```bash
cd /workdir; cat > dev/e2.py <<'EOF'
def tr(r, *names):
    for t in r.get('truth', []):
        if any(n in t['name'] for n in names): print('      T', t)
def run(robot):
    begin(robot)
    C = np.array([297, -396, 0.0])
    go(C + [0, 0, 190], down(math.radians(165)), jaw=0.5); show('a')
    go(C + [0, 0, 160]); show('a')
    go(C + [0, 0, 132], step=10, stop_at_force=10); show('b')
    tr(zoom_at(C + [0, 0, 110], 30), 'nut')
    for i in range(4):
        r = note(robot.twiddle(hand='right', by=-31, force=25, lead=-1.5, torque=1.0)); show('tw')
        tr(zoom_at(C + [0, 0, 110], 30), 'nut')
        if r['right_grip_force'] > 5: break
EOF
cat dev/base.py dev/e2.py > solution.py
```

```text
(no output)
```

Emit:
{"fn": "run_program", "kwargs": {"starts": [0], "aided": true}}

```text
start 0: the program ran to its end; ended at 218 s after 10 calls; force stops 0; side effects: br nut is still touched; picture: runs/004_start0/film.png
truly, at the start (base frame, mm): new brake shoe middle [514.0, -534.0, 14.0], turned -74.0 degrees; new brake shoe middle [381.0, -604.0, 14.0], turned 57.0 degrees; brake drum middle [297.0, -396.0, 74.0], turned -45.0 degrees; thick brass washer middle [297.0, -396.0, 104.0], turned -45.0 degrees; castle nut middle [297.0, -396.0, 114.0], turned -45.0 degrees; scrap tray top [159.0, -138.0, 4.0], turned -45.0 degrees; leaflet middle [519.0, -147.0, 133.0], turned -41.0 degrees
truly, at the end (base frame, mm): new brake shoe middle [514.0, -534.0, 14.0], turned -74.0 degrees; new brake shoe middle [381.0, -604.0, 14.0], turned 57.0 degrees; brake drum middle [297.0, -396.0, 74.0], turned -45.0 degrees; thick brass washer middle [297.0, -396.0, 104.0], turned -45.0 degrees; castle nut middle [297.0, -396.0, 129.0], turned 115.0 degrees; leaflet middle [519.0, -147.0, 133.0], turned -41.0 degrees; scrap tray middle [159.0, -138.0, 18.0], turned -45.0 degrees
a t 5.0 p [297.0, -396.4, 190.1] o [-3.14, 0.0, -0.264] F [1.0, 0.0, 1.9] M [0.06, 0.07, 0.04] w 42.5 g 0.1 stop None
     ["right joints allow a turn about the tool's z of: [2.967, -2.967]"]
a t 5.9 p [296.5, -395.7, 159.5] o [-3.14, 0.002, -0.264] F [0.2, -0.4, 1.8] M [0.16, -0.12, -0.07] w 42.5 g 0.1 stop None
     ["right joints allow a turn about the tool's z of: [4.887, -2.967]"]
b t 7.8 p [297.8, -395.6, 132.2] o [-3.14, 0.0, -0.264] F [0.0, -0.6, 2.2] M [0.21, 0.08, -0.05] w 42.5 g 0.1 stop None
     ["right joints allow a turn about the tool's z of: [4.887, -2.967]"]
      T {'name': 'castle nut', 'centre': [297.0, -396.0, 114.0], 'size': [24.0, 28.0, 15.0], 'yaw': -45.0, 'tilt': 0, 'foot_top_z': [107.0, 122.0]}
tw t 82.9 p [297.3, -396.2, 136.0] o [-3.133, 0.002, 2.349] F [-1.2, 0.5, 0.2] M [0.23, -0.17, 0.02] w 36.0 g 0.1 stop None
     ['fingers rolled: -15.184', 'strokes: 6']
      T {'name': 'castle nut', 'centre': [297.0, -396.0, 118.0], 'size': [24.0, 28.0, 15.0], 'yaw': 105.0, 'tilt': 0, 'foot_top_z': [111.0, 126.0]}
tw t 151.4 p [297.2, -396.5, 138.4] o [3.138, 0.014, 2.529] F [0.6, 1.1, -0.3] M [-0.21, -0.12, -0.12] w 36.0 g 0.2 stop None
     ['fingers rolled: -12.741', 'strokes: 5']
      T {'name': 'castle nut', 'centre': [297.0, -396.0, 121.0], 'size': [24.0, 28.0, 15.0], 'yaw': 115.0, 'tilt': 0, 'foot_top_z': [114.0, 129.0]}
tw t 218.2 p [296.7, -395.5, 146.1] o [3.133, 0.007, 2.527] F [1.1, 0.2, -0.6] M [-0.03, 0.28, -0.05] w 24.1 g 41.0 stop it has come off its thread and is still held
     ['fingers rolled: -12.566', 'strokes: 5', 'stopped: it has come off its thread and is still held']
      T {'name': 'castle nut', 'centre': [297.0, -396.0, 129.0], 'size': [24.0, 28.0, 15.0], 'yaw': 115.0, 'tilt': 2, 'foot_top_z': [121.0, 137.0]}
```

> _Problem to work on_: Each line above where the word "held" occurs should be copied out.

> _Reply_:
tw t 218.2 p [296.7, -395.5, 146.1] o [3.133, 0.007, 2.527] F [1.1, 0.2, -0.6] M [-0.03, 0.28, -0.05] w 24.1 g 41.0 stop it has come off its thread and is still held
     ['fingers rolled: -12.566', 'strokes: 5', 'stopped: it has come off its thread and is still held']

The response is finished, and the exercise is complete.